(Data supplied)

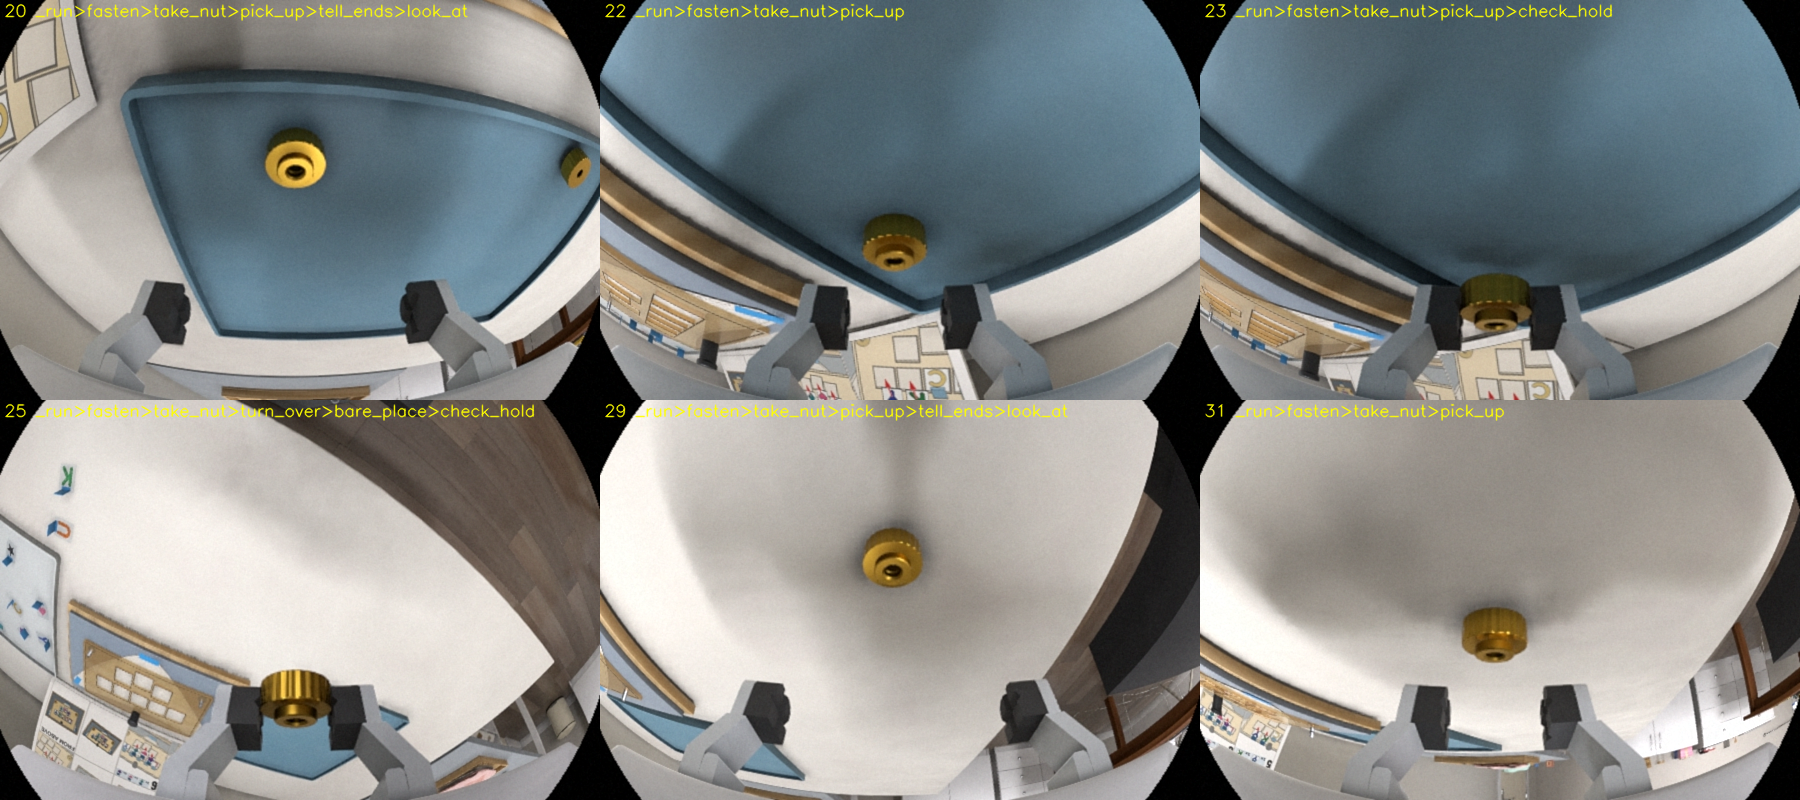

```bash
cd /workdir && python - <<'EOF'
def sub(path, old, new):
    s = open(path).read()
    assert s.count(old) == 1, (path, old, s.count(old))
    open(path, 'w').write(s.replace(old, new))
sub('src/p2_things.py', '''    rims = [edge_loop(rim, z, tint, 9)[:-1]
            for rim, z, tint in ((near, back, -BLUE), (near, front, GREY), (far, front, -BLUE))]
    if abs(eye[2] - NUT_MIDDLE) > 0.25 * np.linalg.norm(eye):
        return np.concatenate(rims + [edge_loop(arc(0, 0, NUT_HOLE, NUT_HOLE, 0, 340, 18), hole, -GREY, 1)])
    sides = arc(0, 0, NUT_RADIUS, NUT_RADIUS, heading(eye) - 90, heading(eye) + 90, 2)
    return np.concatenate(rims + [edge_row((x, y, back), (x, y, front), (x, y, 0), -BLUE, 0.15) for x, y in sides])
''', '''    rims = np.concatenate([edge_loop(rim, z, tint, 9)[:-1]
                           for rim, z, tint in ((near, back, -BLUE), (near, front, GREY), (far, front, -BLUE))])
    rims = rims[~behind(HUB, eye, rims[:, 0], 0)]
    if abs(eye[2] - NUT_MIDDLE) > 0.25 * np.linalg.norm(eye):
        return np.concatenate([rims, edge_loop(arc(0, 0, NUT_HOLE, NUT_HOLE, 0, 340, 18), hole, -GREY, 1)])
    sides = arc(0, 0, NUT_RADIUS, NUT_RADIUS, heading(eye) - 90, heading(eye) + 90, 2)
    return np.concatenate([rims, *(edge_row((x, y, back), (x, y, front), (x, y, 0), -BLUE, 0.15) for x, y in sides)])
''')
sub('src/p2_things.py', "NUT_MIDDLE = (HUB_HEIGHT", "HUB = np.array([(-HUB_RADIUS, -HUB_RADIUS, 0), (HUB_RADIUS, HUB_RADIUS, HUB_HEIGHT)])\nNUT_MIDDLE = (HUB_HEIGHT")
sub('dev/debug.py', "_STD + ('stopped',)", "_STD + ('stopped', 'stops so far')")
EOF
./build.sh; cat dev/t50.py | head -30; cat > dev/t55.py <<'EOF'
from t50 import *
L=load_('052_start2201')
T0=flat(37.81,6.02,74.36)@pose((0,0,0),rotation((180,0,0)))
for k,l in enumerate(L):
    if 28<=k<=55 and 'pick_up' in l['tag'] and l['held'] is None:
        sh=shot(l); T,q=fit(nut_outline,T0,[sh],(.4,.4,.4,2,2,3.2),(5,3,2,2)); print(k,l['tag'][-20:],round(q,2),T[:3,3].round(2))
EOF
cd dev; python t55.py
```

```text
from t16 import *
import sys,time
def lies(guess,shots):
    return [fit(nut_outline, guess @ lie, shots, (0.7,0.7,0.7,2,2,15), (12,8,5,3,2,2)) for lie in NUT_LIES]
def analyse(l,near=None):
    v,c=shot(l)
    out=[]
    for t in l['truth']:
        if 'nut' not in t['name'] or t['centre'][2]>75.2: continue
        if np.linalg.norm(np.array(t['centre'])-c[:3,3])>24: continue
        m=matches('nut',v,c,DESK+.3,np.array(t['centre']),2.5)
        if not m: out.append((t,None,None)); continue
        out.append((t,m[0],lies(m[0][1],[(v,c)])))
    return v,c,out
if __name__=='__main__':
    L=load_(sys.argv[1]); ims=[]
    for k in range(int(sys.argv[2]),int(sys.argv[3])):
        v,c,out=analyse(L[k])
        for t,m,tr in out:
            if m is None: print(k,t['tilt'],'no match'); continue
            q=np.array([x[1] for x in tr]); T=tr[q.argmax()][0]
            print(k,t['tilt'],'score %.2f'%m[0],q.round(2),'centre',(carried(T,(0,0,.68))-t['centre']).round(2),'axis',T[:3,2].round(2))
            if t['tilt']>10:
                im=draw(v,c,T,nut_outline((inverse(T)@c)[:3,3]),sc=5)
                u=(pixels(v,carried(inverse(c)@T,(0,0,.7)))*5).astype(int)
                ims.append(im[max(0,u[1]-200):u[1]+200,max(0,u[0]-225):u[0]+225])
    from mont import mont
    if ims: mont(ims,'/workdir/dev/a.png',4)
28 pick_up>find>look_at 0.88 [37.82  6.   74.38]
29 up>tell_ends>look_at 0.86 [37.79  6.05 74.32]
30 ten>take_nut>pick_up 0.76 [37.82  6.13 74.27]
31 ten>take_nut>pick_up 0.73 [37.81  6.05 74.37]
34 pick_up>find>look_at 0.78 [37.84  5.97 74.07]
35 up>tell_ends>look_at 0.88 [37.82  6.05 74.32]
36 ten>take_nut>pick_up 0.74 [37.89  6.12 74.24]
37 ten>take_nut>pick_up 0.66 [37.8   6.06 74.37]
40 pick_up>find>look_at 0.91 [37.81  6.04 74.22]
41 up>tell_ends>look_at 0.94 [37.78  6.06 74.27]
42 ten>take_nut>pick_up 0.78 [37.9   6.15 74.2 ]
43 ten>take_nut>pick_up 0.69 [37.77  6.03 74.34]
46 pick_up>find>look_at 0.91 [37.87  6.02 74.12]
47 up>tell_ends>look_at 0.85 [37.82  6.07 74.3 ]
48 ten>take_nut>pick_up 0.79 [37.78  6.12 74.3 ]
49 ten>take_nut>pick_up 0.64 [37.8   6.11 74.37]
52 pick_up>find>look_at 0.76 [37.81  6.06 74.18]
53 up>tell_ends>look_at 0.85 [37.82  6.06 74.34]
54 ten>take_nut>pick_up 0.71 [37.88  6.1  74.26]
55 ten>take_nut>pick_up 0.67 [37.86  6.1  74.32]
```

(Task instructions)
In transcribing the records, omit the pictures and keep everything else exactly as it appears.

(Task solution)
```bash
cd /workdir && python - <<'EOF'
def sub(path, old, new):
    s = open(path).read()
    assert s.count(old) == 1, (path, old, s.count(old))
    open(path, 'w').write(s.replace(old, new))
sub('src/p2_things.py', '''    rims = [edge_loop(rim, z, tint, 9)[:-1]
            for rim, z, tint in ((near, back, -BLUE), (near, front, GREY), (far, front, -BLUE))]
    if abs(eye[2] - NUT_MIDDLE) > 0.25 * np.linalg.norm(eye):
        return np.concatenate(rims + [edge_loop(arc(0, 0, NUT_HOLE, NUT_HOLE, 0, 340, 18), hole, -GREY, 1)])
    sides = arc(0, 0, NUT_RADIUS, NUT_RADIUS, heading(eye) - 90, heading(eye) + 90, 2)
    return np.concatenate(rims + [edge_row((x, y, back), (x, y, front), (x, y, 0), -BLUE, 0.15) for x, y in sides])
''', '''    rims = np.concatenate([edge_loop(rim, z, tint, 9)[:-1]
                           for rim, z, tint in ((near, back, -BLUE), (near, front, GREY), (far, front, -BLUE))])
    rims = rims[~behind(HUB, eye, rims[:, 0], 0)]
    if abs(eye[2] - NUT_MIDDLE) > 0.25 * np.linalg.norm(eye):
        return np.concatenate([rims, edge_loop(arc(0, 0, NUT_HOLE, NUT_HOLE, 0, 340, 18), hole, -GREY, 1)])
    sides = arc(0, 0, NUT_RADIUS, NUT_RADIUS, heading(eye) - 90, heading(eye) + 90, 2)
    return np.concatenate([rims, *(edge_row((x, y, back), (x, y, front), (x, y, 0), -BLUE, 0.15) for x, y in sides)])
''')
sub('src/p2_things.py', "NUT_MIDDLE = (HUB_HEIGHT", "HUB = np.array([(-HUB_RADIUS, -HUB_RADIUS, 0), (HUB_RADIUS, HUB_RADIUS, HUB_HEIGHT)])\nNUT_MIDDLE = (HUB_HEIGHT")
sub('dev/debug.py', "_STD + ('stopped',)", "_STD + ('stopped', 'stops so far')")
EOF
./build.sh; cat dev/t50.py | head -30; cat > dev/t55.py <<'EOF'
from t50 import *
L=load_('052_start2201')
T0=flat(37.81,6.02,74.36)@pose((0,0,0),rotation((180,0,0)))
for k,l in enumerate(L):
    if 28<=k<=55 and 'pick_up' in l['tag'] and l['held'] is None:
        sh=shot(l); T,q=fit(nut_outline,T0,[sh],(.4,.4,.4,2,2,3.2),(5,3,2,2)); print(k,l['tag'][-20:],round(q,2),T[:3,3].round(2))
EOF
cd dev; python t55.py
```

```text
from t16 import *
import sys,time
def lies(guess,shots):
    return [fit(nut_outline, guess @ lie, shots, (0.7,0.7,0.7,2,2,15), (12,8,5,3,2,2)) for lie in NUT_LIES]
def analyse(l,near=None):
    v,c=shot(l)
    out=[]
    for t in l['truth']:
        if 'nut' not in t['name'] or t['centre'][2]>75.2: continue
        if np.linalg.norm(np.array(t['centre'])-c[:3,3])>24: continue
        m=matches('nut',v,c,DESK+.3,np.array(t['centre']),2.5)
        if not m: out.append((t,None,None)); continue
        out.append((t,m[0],lies(m[0][1],[(v,c)])))
    return v,c,out
if __name__=='__main__':
    L=load_(sys.argv[1]); ims=[]
    for k in range(int(sys.argv[2]),int(sys.argv[3])):
        v,c,out=analyse(L[k])
        for t,m,tr in out:
            if m is None: print(k,t['tilt'],'no match'); continue
            q=np.array([x[1] for x in tr]); T=tr[q.argmax()][0]
            print(k,t['tilt'],'score %.2f'%m[0],q.round(2),'centre',(carried(T,(0,0,.68))-t['centre']).round(2),'axis',T[:3,2].round(2))
            if t['tilt']>10:
                im=draw(v,c,T,nut_outline((inverse(T)@c)[:3,3]),sc=5)
                u=(pixels(v,carried(inverse(c)@T,(0,0,.7)))*5).astype(int)
                ims.append(im[max(0,u[1]-200):u[1]+200,max(0,u[0]-225):u[0]+225])
    from mont import mont
    if ims: mont(ims,'/workdir/dev/a.png',4)
28 pick_up>find>look_at 0.88 [37.82  6.   74.38]
29 up>tell_ends>look_at 0.86 [37.79  6.05 74.32]
30 ten>take_nut>pick_up 0.76 [37.82  6.13 74.27]
31 ten>take_nut>pick_up 0.73 [37.81  6.05 74.37]
34 pick_up>find>look_at 0.78 [37.84  5.97 74.07]
35 up>tell_ends>look_at 0.88 [37.82  6.05 74.32]
36 ten>take_nut>pick_up 0.74 [37.89  6.12 74.24]
37 ten>take_nut>pick_up 0.66 [37.8   6.06 74.37]
40 pick_up>find>look_at 0.91 [37.81  6.04 74.22]
41 up>tell_ends>look_at 0.94 [37.78  6.06 74.27]
42 ten>take_nut>pick_up 0.78 [37.9   6.15 74.2 ]
43 ten>take_nut>pick_up 0.69 [37.77  6.03 74.34]
46 pick_up>find>look_at 0.91 [37.87  6.02 74.12]
47 up>tell_ends>look_at 0.85 [37.82  6.07 74.3 ]
48 ten>take_nut>pick_up 0.79 [37.78  6.12 74.3 ]
49 ten>take_nut>pick_up 0.64 [37.8   6.11 74.37]
52 pick_up>find>look_at 0.76 [37.81  6.06 74.18]
53 up>tell_ends>look_at 0.85 [37.82  6.06 74.34]
54 ten>take_nut>pick_up 0.71 [37.88  6.1  74.26]
55 ten>take_nut>pick_up 0.67 [37.86  6.1  74.32]
```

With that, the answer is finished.